Supreme Court blocks/endorses Texas restrictive abortion law: NPR


US Supreme Court
US Supreme Court

US Supreme Court late Wednesday night Refused to ban Texas law banning abortion After six weeks of pregnancy. The vote was 5 to 4, with three justices appointed by Trump joining two other conservative justices. Opponents were Chief Justice John Roberts and three Liberal Justices on the Court.

The decision left the door open for abortion providers to challenge the Texas law in other ways in the future, leaving open the possibility that the case could be sent back to the Supreme Court, albeit not for months or more.

The view was unsigned. She said abortion providers did not properly address “new and complex previous procedural questions” in their case.

“In arriving at this conclusion, we affirm that we do not claim to definitively resolve any litigation or substantive action in the applicants’ claim,” the decision read. “In particular, this order is not based on any conclusion about the constitutionality of Texas law, and in no way limits other appropriate procedural challenges to Texas law, including in Texas courts.”

The ban on abortions after six weeks of pregnancy is long before most women know they are pregnant and conflicts with Supreme Court precedent, which prohibits states from banning abortions before the fetus is still alive — usually between 22 and 24 weeks. However, a Texas bill was organized to isolate the law from express testing in court.

Since the established procedure for challenging state law is to prosecute enforcement officials, the Texas legislature wrote the law instead to assign citizens the responsibility for enforcement.

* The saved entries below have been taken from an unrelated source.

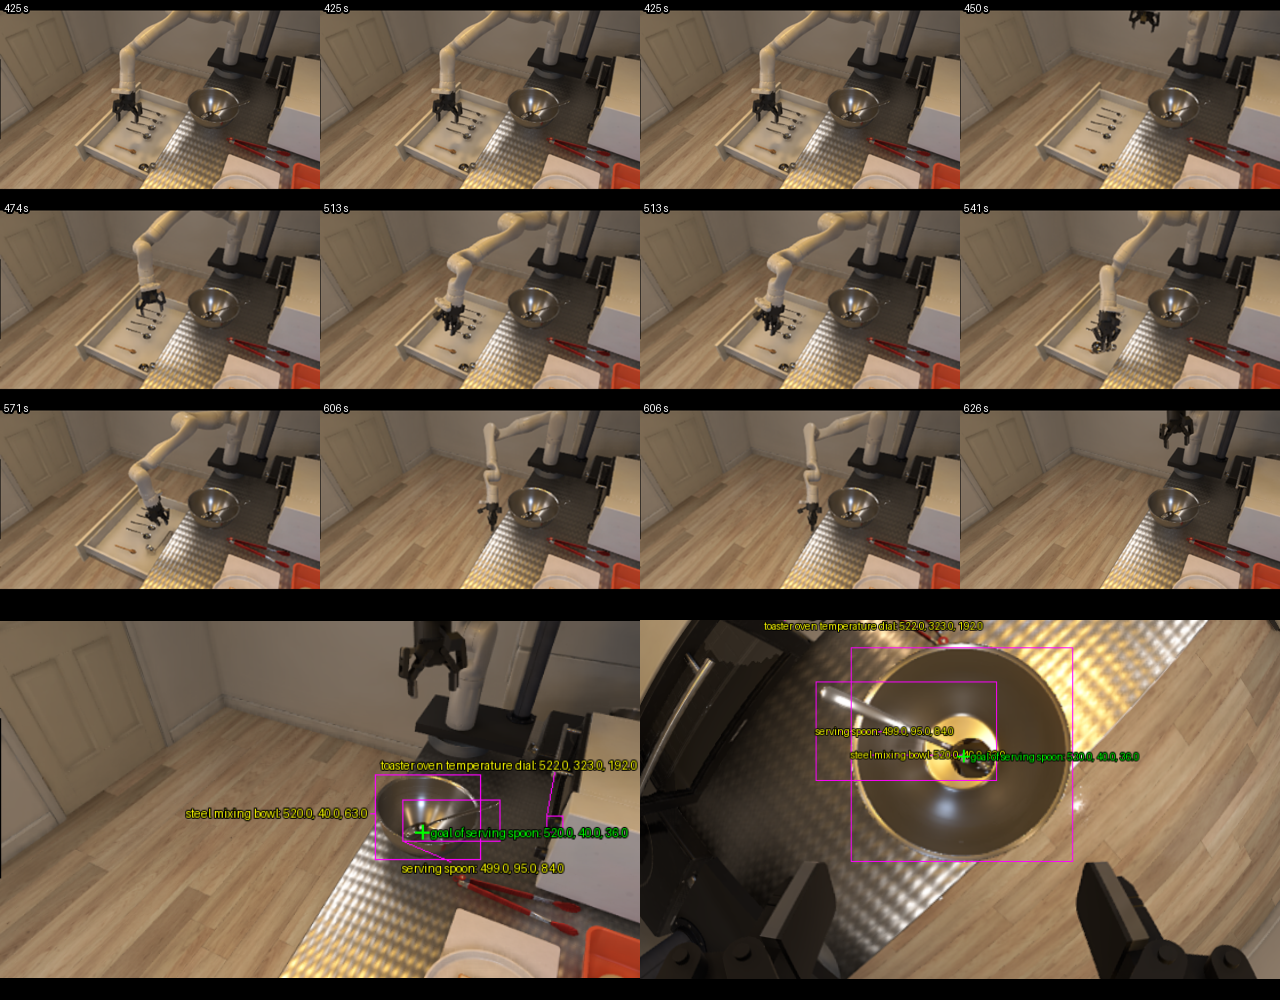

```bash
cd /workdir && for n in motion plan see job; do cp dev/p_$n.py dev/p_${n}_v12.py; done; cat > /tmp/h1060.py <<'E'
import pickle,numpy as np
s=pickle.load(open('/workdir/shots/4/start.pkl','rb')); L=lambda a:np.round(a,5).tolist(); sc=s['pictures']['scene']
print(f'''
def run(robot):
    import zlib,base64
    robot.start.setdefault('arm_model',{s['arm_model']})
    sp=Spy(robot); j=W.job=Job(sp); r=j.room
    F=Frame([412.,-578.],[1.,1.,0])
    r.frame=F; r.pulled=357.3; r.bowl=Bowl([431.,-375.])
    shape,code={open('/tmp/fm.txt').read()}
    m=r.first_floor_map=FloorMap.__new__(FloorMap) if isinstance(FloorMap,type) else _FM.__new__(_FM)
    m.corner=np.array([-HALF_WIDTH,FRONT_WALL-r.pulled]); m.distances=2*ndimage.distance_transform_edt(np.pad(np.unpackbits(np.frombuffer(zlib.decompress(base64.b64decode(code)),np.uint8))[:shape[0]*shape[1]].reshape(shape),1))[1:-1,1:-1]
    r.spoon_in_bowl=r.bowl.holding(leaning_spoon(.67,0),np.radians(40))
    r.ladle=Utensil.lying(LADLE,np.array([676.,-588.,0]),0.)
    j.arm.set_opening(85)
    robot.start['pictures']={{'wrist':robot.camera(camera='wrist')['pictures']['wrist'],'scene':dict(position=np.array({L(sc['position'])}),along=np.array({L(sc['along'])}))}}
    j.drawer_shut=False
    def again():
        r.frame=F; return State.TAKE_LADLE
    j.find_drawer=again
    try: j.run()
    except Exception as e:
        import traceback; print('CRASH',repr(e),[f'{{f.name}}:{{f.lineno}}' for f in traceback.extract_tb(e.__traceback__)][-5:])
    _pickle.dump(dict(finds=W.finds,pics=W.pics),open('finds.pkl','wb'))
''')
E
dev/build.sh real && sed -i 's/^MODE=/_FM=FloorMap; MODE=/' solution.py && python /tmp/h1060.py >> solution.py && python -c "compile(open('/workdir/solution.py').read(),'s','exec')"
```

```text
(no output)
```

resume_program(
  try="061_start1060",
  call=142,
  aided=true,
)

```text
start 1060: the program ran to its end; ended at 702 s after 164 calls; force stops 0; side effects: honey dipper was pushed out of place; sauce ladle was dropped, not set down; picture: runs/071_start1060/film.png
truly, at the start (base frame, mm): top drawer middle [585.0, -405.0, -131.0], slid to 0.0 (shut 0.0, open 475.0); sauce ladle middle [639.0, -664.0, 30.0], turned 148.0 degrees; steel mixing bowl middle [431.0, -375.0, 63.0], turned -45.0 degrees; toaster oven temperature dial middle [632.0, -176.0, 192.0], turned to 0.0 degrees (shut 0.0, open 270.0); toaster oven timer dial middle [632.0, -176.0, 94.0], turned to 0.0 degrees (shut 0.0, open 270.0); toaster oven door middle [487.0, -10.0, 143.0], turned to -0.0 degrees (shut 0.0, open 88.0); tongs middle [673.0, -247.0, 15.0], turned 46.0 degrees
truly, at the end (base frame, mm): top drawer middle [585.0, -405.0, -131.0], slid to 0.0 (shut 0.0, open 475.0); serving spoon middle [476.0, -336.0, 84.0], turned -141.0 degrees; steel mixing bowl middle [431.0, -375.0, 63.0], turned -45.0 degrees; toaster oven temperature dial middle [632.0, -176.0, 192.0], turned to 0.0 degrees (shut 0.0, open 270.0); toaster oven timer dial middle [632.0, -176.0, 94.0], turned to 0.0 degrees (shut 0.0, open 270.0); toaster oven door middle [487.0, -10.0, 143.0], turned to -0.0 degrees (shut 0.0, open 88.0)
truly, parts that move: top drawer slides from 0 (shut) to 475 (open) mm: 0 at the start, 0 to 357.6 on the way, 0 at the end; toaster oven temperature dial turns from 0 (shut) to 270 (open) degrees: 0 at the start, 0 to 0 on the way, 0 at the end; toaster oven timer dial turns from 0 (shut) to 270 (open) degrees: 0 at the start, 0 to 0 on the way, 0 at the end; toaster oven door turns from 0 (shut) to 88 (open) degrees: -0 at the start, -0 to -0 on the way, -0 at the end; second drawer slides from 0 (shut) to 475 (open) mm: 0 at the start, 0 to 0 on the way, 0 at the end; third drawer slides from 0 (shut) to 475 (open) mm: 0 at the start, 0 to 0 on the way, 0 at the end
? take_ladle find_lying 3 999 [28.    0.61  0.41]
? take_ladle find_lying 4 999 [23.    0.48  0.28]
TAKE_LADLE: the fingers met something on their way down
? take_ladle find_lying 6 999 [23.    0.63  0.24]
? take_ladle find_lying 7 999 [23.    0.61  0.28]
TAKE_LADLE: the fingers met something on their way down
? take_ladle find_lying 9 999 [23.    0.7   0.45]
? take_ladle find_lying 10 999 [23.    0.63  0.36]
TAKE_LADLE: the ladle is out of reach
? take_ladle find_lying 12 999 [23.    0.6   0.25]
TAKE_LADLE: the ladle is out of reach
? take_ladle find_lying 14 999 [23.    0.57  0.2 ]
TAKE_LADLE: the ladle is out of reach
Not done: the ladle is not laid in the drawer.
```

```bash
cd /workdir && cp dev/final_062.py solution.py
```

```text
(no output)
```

Specifically, the law allows anyone, without evidence of any personal interest, to sue clinics and individuals alike for “aiding and abetting” abortions that take place after six weeks.

This would potentially put into question not only clinics, but individuals who work in clinics, who transport patients to clinics or help fund abortions.

The court action came shortly before midnight on Wednesday, Almost a day after the law entered into force. Reproductive rights advocates late last week filed an emergency appeal to the court after a panel from the Fifth Circuit Court of Appeals Hearing canceled Determined by a federal trial judge on whether to block the law.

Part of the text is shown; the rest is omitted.